Example MAX_WEIGHT_ASSIGNMENT()
The following program shows how the function MAX_WEIGHT_ASSIGNMENT()
can be used to compute a maximum weighted assignment and a corresponding
potential function for the nodes in a bipartite graph. It also shows how
the function CHECK_MAX_WEIGHT_ASSIGNMENT() can be used to
check the correctness of the result.
Remark: The graph algorithms in LEDA are generic, that is, they
accept graphs as well as parameterized
graphs.
In main() we first create a bipartite graph G=(A,B,E)

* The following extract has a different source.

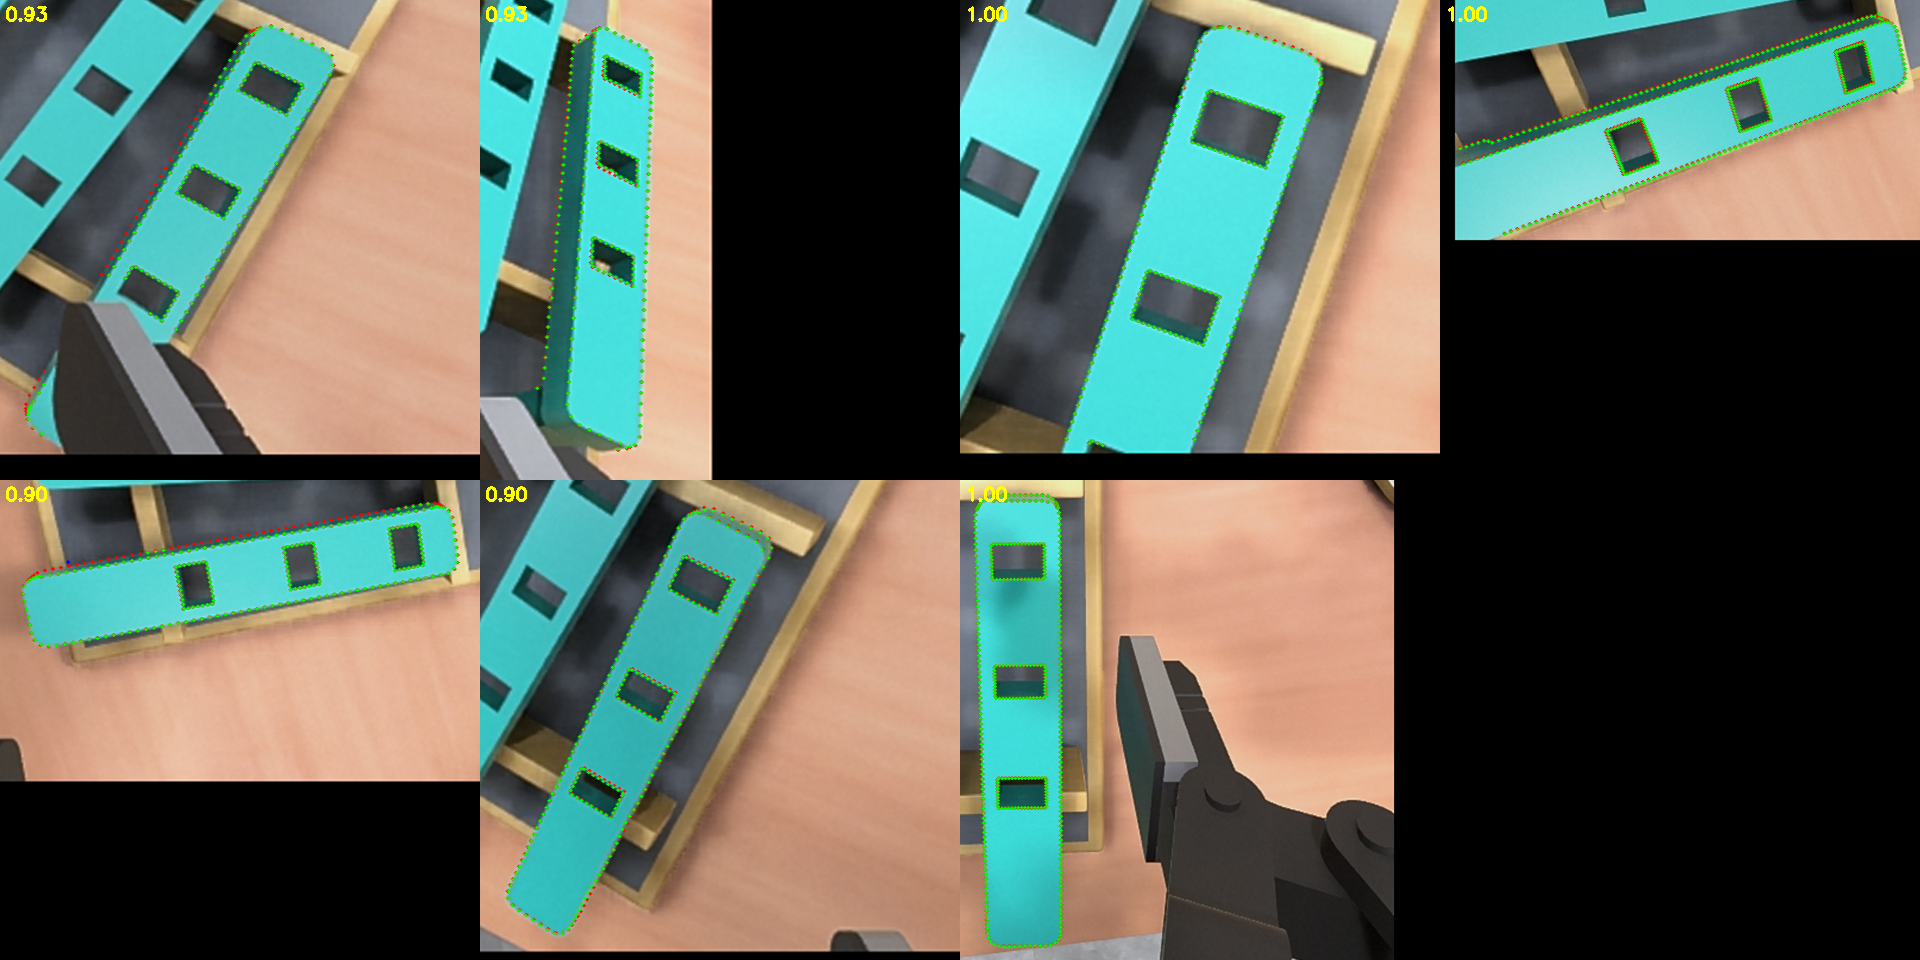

with four nodes in A, four nodes in B, and seven
edges. Notice that there can be no assignment if A and B
have different sizes. We use a list<node>
to store A and B. We use an edge_array<double>
weight to store the weights of the edges of G. The
variant of MAX_WEIGHT_BIPARTITE_MATCHING() for int
can be used in exactly the same way. You only need to replace double
by int in weight and pot.
#include <LEDA/graph/graph.h>
#include <LEDA/graph/_matching.h>
using namespace leda;
int main()
{
graph G;
list<node> A;
node a0=G.new_node(); A.append(a0);
node a1=G.new_node(); A.append(a1);
node a2=G.new_node(); A.append(a2);
node a3=G.new_node(); A.append(a3);
list<node> B;
node b0=G.new_node(); B.append(b0);
node b1=G.new_node(); B.append(b1);
node b2=G.new_node(); B.append(b2);
node b3=G.new_node(); B.append(b3);
edge e0=G.new_edge(a0,b1); edge e1=G.new_edge(a0,b3);
edge e2=G.new_edge(a1,b0); edge e3=G.new_edge(a2,b0);
edge e4=G.new_edge(a2,b2); edge e5=G.new_edge(a3,b2);
edge e6=G.new_edge(a3,b3);
edge_array<double> weight(G);
weight[e0]=1; weight[e1]=2; weight[e2]=3;
weight[e3]=2; weight[e4]=1; weight[e5]=2;
weight[e6]=3;
In order to avoid that MAX_WEIGHT_ASSIGNMENT() modifies
the edge weights internally, we call MWA_SCALE_WEIGHTS()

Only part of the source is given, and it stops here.